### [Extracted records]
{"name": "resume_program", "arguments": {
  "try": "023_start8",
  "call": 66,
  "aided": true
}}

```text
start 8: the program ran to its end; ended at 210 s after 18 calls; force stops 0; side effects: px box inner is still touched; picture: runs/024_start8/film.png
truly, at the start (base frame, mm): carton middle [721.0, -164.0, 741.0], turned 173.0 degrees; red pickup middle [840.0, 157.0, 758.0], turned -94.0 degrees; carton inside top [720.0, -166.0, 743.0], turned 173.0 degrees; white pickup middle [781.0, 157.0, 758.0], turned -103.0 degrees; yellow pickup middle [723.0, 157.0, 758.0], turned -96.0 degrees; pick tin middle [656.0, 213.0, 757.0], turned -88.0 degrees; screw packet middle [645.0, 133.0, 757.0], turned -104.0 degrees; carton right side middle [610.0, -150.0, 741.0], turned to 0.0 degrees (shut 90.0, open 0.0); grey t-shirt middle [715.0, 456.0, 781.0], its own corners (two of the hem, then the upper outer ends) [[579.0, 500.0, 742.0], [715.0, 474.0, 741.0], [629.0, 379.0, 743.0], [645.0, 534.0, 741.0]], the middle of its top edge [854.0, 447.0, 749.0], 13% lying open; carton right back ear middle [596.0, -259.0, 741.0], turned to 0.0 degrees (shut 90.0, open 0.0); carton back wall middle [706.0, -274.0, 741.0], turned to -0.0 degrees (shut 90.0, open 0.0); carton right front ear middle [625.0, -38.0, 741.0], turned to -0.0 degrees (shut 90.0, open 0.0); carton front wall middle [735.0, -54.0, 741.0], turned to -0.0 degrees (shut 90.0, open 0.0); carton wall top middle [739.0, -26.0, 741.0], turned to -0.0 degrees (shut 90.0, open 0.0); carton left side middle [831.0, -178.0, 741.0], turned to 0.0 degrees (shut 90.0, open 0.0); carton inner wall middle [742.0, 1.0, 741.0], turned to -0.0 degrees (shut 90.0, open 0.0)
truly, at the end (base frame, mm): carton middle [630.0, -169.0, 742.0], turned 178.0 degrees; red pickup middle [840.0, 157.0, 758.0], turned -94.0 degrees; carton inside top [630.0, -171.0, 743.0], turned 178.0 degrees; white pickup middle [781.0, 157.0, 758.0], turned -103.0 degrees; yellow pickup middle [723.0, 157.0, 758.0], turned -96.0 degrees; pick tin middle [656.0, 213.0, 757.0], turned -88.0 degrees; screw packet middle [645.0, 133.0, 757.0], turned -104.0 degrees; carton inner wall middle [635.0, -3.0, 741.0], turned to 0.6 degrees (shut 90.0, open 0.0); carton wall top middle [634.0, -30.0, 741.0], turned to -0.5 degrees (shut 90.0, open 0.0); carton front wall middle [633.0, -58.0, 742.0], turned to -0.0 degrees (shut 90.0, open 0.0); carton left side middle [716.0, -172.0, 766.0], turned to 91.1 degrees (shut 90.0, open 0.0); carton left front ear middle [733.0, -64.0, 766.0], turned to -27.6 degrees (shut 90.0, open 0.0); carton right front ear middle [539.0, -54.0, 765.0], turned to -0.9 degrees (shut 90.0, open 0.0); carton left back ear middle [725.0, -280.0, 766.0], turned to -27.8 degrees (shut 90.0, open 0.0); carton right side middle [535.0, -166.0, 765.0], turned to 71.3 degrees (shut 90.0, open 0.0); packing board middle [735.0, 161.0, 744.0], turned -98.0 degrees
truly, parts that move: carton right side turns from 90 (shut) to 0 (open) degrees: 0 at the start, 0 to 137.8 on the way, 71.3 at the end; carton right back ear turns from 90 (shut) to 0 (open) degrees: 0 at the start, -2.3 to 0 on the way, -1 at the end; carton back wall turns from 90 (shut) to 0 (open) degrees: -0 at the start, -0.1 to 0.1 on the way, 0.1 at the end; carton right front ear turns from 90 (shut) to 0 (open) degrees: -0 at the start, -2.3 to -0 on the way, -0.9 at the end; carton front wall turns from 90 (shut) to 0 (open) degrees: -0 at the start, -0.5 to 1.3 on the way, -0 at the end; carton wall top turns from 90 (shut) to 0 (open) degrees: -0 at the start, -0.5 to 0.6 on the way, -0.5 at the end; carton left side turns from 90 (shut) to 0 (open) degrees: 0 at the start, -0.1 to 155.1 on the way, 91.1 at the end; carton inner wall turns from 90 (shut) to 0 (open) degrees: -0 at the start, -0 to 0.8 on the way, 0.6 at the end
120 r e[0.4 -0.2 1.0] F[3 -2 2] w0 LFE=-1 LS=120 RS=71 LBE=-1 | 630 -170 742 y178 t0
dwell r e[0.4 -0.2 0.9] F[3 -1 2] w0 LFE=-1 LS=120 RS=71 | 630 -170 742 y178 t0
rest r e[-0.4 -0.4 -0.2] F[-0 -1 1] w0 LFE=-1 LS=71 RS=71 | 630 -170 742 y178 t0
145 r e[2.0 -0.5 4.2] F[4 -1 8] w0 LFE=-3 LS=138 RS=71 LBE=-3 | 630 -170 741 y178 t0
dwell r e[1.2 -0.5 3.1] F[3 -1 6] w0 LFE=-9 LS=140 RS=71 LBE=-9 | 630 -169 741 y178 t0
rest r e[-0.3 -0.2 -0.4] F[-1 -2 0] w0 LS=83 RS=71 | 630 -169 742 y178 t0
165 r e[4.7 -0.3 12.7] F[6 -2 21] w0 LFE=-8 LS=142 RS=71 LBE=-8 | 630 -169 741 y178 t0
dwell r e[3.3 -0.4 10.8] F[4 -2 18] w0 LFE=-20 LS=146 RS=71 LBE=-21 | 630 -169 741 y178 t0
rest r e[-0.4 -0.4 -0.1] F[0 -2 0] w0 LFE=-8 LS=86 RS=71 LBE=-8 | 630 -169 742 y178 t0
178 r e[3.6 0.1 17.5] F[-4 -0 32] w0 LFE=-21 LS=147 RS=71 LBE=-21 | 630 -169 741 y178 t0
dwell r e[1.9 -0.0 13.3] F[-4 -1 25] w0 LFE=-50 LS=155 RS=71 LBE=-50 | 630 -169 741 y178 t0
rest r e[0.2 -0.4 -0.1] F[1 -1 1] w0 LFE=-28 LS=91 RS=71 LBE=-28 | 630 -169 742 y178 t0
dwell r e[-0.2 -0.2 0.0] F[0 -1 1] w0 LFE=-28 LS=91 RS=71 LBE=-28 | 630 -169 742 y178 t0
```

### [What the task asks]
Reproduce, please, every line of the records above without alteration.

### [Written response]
{"name": "resume_program", "arguments": {
  "try": "023_start8",
  "call": 66,
  "aided": true
}}

```text
start 8: the program ran to its end; ended at 210 s after 18 calls; force stops 0; side effects: px box inner is still touched; picture: runs/024_start8/film.png
truly, at the start (base frame, mm): carton middle [721.0, -164.0, 741.0], turned 173.0 degrees; red pickup middle [840.0, 157.0, 758.0], turned -94.0 degrees; carton inside top [720.0, -166.0, 743.0], turned 173.0 degrees; white pickup middle [781.0, 157.0, 758.0], turned -103.0 degrees; yellow pickup middle [723.0, 157.0, 758.0], turned -96.0 degrees; pick tin middle [656.0, 213.0, 757.0], turned -88.0 degrees; screw packet middle [645.0, 133.0, 757.0], turned -104.0 degrees; carton right side middle [610.0, -150.0, 741.0], turned to 0.0 degrees (shut 90.0, open 0.0); grey t-shirt middle [715.0, 456.0, 781.0], its own corners (two of the hem, then the upper outer ends) [[579.0, 500.0, 742.0], [715.0, 474.0, 741.0], [629.0, 379.0, 743.0], [645.0, 534.0, 741.0]], the middle of its top edge [854.0, 447.0, 749.0], 13% lying open; carton right back ear middle [596.0, -259.0, 741.0], turned to 0.0 degrees (shut 90.0, open 0.0); carton back wall middle [706.0, -274.0, 741.0], turned to -0.0 degrees (shut 90.0, open 0.0); carton right front ear middle [625.0, -38.0, 741.0], turned to -0.0 degrees (shut 90.0, open 0.0); carton front wall middle [735.0, -54.0, 741.0], turned to -0.0 degrees (shut 90.0, open 0.0); carton wall top middle [739.0, -26.0, 741.0], turned to -0.0 degrees (shut 90.0, open 0.0); carton left side middle [831.0, -178.0, 741.0], turned to 0.0 degrees (shut 90.0, open 0.0); carton inner wall middle [742.0, 1.0, 741.0], turned to -0.0 degrees (shut 90.0, open 0.0)
truly, at the end (base frame, mm): carton middle [630.0, -169.0, 742.0], turned 178.0 degrees; red pickup middle [840.0, 157.0, 758.0], turned -94.0 degrees; carton inside top [630.0, -171.0, 743.0], turned 178.0 degrees; white pickup middle [781.0, 157.0, 758.0], turned -103.0 degrees; yellow pickup middle [723.0, 157.0, 758.0], turned -96.0 degrees; pick tin middle [656.0, 213.0, 757.0], turned -88.0 degrees; screw packet middle [645.0, 133.0, 757.0], turned -104.0 degrees; carton inner wall middle [635.0, -3.0, 741.0], turned to 0.6 degrees (shut 90.0, open 0.0); carton wall top middle [634.0, -30.0, 741.0], turned to -0.5 degrees (shut 90.0, open 0.0); carton front wall middle [633.0, -58.0, 742.0], turned to -0.0 degrees (shut 90.0, open 0.0); carton left side middle [716.0, -172.0, 766.0], turned to 91.1 degrees (shut 90.0, open 0.0); carton left front ear middle [733.0, -64.0, 766.0], turned to -27.6 degrees (shut 90.0, open 0.0); carton right front ear middle [539.0, -54.0, 765.0], turned to -0.9 degrees (shut 90.0, open 0.0); carton left back ear middle [725.0, -280.0, 766.0], turned to -27.8 degrees (shut 90.0, open 0.0); carton right side middle [535.0, -166.0, 765.0], turned to 71.3 degrees (shut 90.0, open 0.0); packing board middle [735.0, 161.0, 744.0], turned -98.0 degrees
truly, parts that move: carton right side turns from 90 (shut) to 0 (open) degrees: 0 at the start, 0 to 137.8 on the way, 71.3 at the end; carton right back ear turns from 90 (shut) to 0 (open) degrees: 0 at the start, -2.3 to 0 on the way, -1 at the end; carton back wall turns from 90 (shut) to 0 (open) degrees: -0 at the start, -0.1 to 0.1 on the way, 0.1 at the end; carton right front ear turns from 90 (shut) to 0 (open) degrees: -0 at the start, -2.3 to -0 on the way, -0.9 at the end; carton front wall turns from 90 (shut) to 0 (open) degrees: -0 at the start, -0.5 to 1.3 on the way, -0 at the end; carton wall top turns from 90 (shut) to 0 (open) degrees: -0 at the start, -0.5 to 0.6 on the way, -0.5 at the end; carton left side turns from 90 (shut) to 0 (open) degrees: 0 at the start, -0.1 to 155.1 on the way, 91.1 at the end; carton inner wall turns from 90 (shut) to 0 (open) degrees: -0 at the start, -0 to 0.8 on the way, 0.6 at the end
120 r e[0.4 -0.2 1.0] F[3 -2 2] w0 LFE=-1 LS=120 RS=71 LBE=-1 | 630 -170 742 y178 t0
dwell r e[0.4 -0.2 0.9] F[3 -1 2] w0 LFE=-1 LS=120 RS=71 | 630 -170 742 y178 t0
rest r e[-0.4 -0.4 -0.2] F[-0 -1 1] w0 LFE=-1 LS=71 RS=71 | 630 -170 742 y178 t0
145 r e[2.0 -0.5 4.2] F[4 -1 8] w0 LFE=-3 LS=138 RS=71 LBE=-3 | 630 -170 741 y178 t0
dwell r e[1.2 -0.5 3.1] F[3 -1 6] w0 LFE=-9 LS=140 RS=71 LBE=-9 | 630 -169 741 y178 t0
rest r e[-0.3 -0.2 -0.4] F[-1 -2 0] w0 LS=83 RS=71 | 630 -169 742 y178 t0
165 r e[4.7 -0.3 12.7] F[6 -2 21] w0 LFE=-8 LS=142 RS=71 LBE=-8 | 630 -169 741 y178 t0
dwell r e[3.3 -0.4 10.8] F[4 -2 18] w0 LFE=-20 LS=146 RS=71 LBE=-21 | 630 -169 741 y178 t0
rest r e[-0.4 -0.4 -0.1] F[0 -2 0] w0 LFE=-8 LS=86 RS=71 LBE=-8 | 630 -169 742 y178 t0
178 r e[3.6 0.1 17.5] F[-4 -0 32] w0 LFE=-21 LS=147 RS=71 LBE=-21 | 630 -169 741 y178 t0
dwell r e[1.9 -0.0 13.3] F[-4 -1 25] w0 LFE=-50 LS=155 RS=71 LBE=-50 | 630 -169 741 y178 t0
rest r e[0.2 -0.4 -0.1] F[1 -1 1] w0 LFE=-28 LS=91 RS=71 LBE=-28 | 630 -169 742 y178 t0
dwell r e[-0.2 -0.2 0.0] F[0 -1 1] w0 LFE=-28 LS=91 RS=71 LBE=-28 | 630 -169 742 y178 t0
```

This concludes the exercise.